ダブラフェニブ+トラメチニブ併用は切除後ステージ3メラノーマの長期生存率を改善

【ロイター】ダブラフェニブ(販売名:タフィンラー)および トラメチニブ(販売名:メキニスト)の併用療法はプラセボと比較して、切除後のステージ3メラノーマ(悪性黒色腫)患者における長期生存率を改善するとの先行知見が、COMBI-AD試験の最新の長期追跡結果で確認された。

New England Journal of Medicine誌に掲載された今回の知見は、腫瘍にBRAF V600EまたはV600K遺伝子変異を有する患者に適用される。本併用治療薬は12カ月間投与された。

この試験結果は「ダブラフェニブ+トラメチニブによる併用治療が、単に再発を遅らせるだけでなく、長期にわたり無再発状態を維持しうる患者の割合を増加させることを示している」と、チューリッヒ大学病院皮膚がんセンター(スイス)のReinhard Dummer博士らは記している。

2017年の解析では、3年無再発生存率が併用治療群では58%、プラセボ錠の投与を受けたボランティア参加者では39%であった(P<0.001)。

そして今回、最短追跡期間59カ月経過後の5年無再発生存率は、併用治療群で52%、プラセボ群で36%であった(ハザード比、0.51;95%信頼区間0.42~0.61)。

この併用治療では36%の患者が重篤な有害事象を発症したのに対して、プラセボ群では10%であった。研究費用は1年間約245,000ドルであったが、グラクソ・スミスクライン社およびノバルティス社が負担した。

研究チームは、25カ国870人の参加者を、手術から回復した後にプラセボを投与する群、ダブラフェニブ150mgを1日2回およびトラメチニブ2mgを1日1回経口投与する群のいずれかに無作為に割り付けて、追跡調査を行ってきた。プラセボまたはダブラフェニブ+トラメチニブ併用開始前に全身性抗がん剤治療または放射線治療を受けたことがある患者はいなかった。
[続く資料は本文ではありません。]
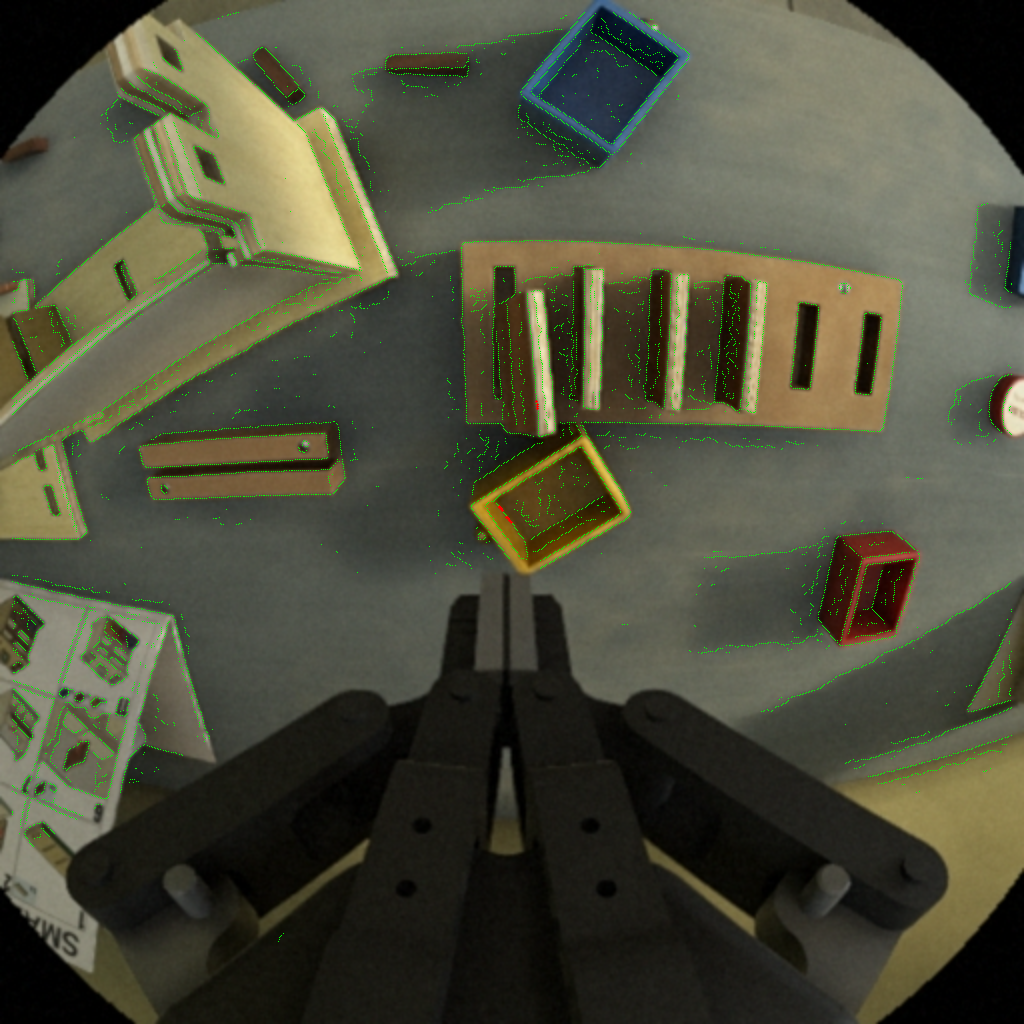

5年経過時点で遠隔転移を伴わずに生存していた患者は、併用治療群では65%であったのに対して、プラセボ投与群では54%であった。

3年経過時点の解析では、併用治療群435人における生存率は86%であったのに対し、プラセボ群432人の生存率は77%(P=0.0006)であったとCOMBI-AD研究チームは以前報告していた。

死亡者のうちメラノーマを死因とする人は併用治療群で90%、プラセボ群で83%であった。

今回の新たな報告では、「全生存期間の最終解析に着手するのに必要なイベント数に到達しなかったため、全生存期間は解析されなかった」としている。

併用治療を受けた患者の40%、およびプラセボ投与を受けた患者の54%が、その後も治療を必要とした。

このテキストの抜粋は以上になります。